· 85 boulevards et rues à renforcer
· Fin des travaux en décembre
· Coût du projet: 154 millions de DH Depuis quelque temps, plusieurs artères de la métropole se sont transformées en de grands chantiers. Les projets d’infrastructures (Casablanca Marina, Casa-Anfa, etc.) sont de grande ampleur. Toutefois, des zones entières de la ville ne subissent même pas le minimum d’entretien. Les nids-de-poule se multiplient partout en ville et les dégâts aussi. |  |
Conséquence: les chaussées sont dans un état de décrépitude. Plusieurs boulevards, rues et ruelles sont devenus presque impraticables. Pire encore! Ces voies dont l’état est largement dégradé ne sont pas encore touchées par les rénovations. Les responsables locaux justifient ces défaillances par le manque de moyens financiers. A ce propos, le budget de fonctionnement annuel du Conseil de la ville, dédié au renforcement et à l’entretien de la voirie, est en moyenne de 35 millions de DH. «Ce montant est insuffisant pour réparer les crevasses, colmater les trous et restructurer la chaussée de tous les boulevards détériorés de la ville», affirme un responsable de la voirie au Conseil de la ville. Toutefois, la mairie promet une voirie bien «chaussée» dans trois mois seulement. Il s’agit, en effet, d’un grand projet qui vient tout juste d’être lancé par la ville. Les travaux, dont le coût s’élève à quelque 154 millions de DH, consistent à réaménager l’ensemble des voies dégradées de la métropole. «Il s’agit de renouveler les couches de roulement et de démolir totalement ou partiellement les chaussées détériorées», explique Abderrahmane Bricha, chef de la division des infrastructures au Conseil de la ville de Casablanca.
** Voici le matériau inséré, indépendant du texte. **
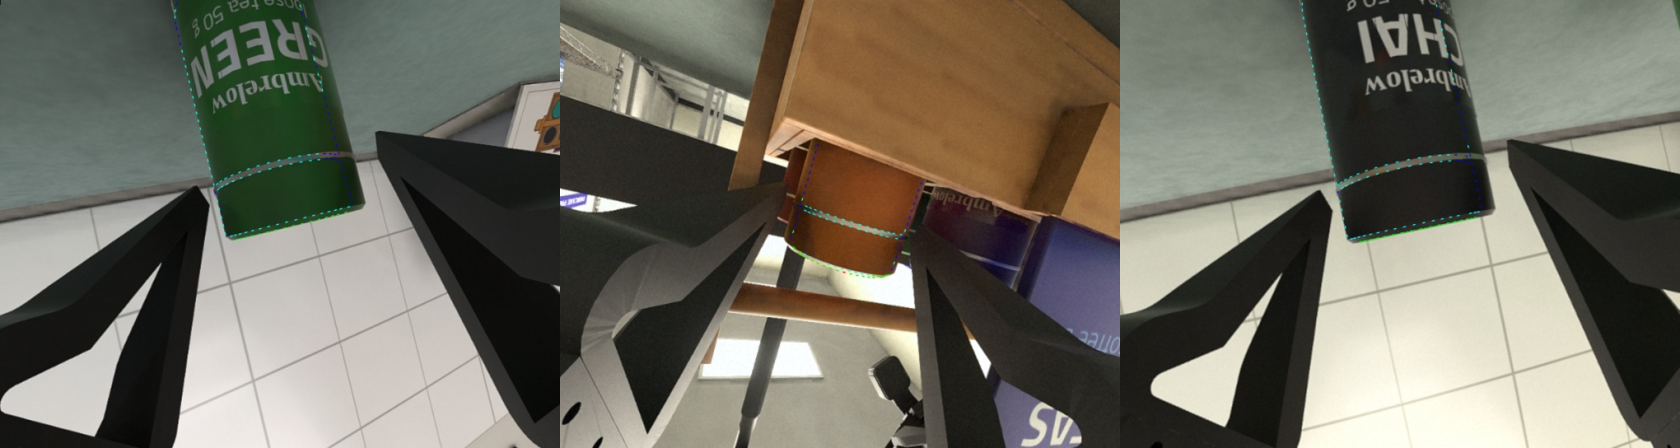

De plus, «les équipes que nous avons mobilisées devront remplacer les bordures défectueuses et mettre à niveau les tampons et regards de visite», renchérit-il.
A noter que l’enveloppe budgétaire émane du ministère de l’Intérieur, à travers la Direction générale des collectivités locales (DGCL), et est destinée au renforcement de 85 artères occupant une surface totale de 138 ha. A l’heure actuelle, 78 boulevards et rues (113 ha) sont concernés par les travaux. Ces derniers ont été répartis en quatre lots et confiés à deux entreprises. La Société de terrassement agricole marocaine (Stam) se charge de la réalisation de deux lots. Le premier concerne le réaménagement de 10 avenues et 10 rues, relevant des arrondissements de Maârif, Anfa et Sidi Belyout, pour un montant d’environ 32,6 millions de DH. Le deuxième lot est financé à hauteur de 30,7 millions de DH pour le renforcement de 20 voies à Sidi Moumen, Sidi Bernoussi, Ben M’Sick, Sbata, Moulay Rachid, Sidi Othmane et Al Fida- Mers Sultan. Quant aux autres arrondissements, à savoir Hay Mohammadi, Roches Noires, Aïn Sebaâ, Aïn Chock et Hay Hassani, c’est l’entreprise El Hajji qui s’en occupe. Avec un montant de 30 millions de DH, elle devra restructurer la chaussée de 10 boulevards, trois rues et quatre allées d’une part, et de 21 voies (29 millions de DH), d’autre part.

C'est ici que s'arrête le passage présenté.